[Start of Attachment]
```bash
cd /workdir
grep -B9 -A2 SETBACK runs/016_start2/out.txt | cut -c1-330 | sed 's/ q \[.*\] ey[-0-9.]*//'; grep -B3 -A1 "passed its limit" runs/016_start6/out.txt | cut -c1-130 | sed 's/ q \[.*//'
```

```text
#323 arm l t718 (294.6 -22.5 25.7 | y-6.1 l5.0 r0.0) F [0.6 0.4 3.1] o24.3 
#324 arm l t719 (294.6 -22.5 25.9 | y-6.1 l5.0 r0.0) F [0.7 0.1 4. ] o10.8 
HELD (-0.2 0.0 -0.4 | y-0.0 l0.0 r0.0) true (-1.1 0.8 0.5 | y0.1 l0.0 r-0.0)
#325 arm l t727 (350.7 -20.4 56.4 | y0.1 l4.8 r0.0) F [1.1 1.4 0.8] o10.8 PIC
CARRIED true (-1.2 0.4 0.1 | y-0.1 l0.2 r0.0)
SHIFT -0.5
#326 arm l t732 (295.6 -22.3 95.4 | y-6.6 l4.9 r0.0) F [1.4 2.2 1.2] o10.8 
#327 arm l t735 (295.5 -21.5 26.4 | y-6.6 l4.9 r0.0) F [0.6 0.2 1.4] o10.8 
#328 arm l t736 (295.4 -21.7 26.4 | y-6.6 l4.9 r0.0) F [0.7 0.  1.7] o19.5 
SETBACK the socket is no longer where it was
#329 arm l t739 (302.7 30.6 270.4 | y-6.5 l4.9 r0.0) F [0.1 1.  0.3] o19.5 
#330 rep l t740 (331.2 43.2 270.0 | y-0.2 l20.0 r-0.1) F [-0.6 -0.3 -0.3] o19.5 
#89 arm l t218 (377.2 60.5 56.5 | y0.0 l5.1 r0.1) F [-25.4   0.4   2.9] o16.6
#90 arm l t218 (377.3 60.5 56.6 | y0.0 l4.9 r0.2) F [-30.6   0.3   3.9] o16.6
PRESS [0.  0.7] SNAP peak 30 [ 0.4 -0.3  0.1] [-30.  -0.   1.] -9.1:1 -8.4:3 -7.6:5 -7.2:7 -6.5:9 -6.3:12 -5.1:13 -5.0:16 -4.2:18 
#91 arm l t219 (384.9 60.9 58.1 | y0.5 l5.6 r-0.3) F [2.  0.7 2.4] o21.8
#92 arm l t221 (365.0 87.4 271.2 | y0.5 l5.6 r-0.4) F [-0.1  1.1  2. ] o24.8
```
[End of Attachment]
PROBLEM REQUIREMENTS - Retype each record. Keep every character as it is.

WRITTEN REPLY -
```bash
cd /workdir
grep -B9 -A2 SETBACK runs/016_start2/out.txt | cut -c1-330 | sed 's/ q \[.*\] ey[-0-9.]*//'; grep -B3 -A1 "passed its limit" runs/016_start6/out.txt | cut -c1-130 | sed 's/ q \[.*//'
```

```text
#323 arm l t718 (294.6 -22.5 25.7 | y-6.1 l5.0 r0.0) F [0.6 0.4 3.1] o24.3 
#324 arm l t719 (294.6 -22.5 25.9 | y-6.1 l5.0 r0.0) F [0.7 0.1 4. ] o10.8 
HELD (-0.2 0.0 -0.4 | y-0.0 l0.0 r0.0) true (-1.1 0.8 0.5 | y0.1 l0.0 r-0.0)
#325 arm l t727 (350.7 -20.4 56.4 | y0.1 l4.8 r0.0) F [1.1 1.4 0.8] o10.8 PIC
CARRIED true (-1.2 0.4 0.1 | y-0.1 l0.2 r0.0)
SHIFT -0.5
#326 arm l t732 (295.6 -22.3 95.4 | y-6.6 l4.9 r0.0) F [1.4 2.2 1.2] o10.8 
#327 arm l t735 (295.5 -21.5 26.4 | y-6.6 l4.9 r0.0) F [0.6 0.2 1.4] o10.8 
#328 arm l t736 (295.4 -21.7 26.4 | y-6.6 l4.9 r0.0) F [0.7 0.  1.7] o19.5 
SETBACK the socket is no longer where it was
#329 arm l t739 (302.7 30.6 270.4 | y-6.5 l4.9 r0.0) F [0.1 1.  0.3] o19.5 
#330 rep l t740 (331.2 43.2 270.0 | y-0.2 l20.0 r-0.1) F [-0.6 -0.3 -0.3] o19.5 
#89 arm l t218 (377.2 60.5 56.5 | y0.0 l5.1 r0.1) F [-25.4   0.4   2.9] o16.6
#90 arm l t218 (377.3 60.5 56.6 | y0.0 l4.9 r0.2) F [-30.6   0.3   3.9] o16.6
PRESS [0.  0.7] SNAP peak 30 [ 0.4 -0.3  0.1] [-30.  -0.   1.] -9.1:1 -8.4:3 -7.6:5 -7.2:7 -6.5:9 -6.3:12 -5.1:13 -5.0:16 -4.2:18 
#91 arm l t219 (384.9 60.9 58.1 | y0.5 l5.6 r-0.3) F [2.  0.7 2.4] o21.8
#92 arm l t221 (365.0 87.4 271.2 | y0.5 l5.6 r-0.4) F [-0.1  1.1  2. ] o24.8
```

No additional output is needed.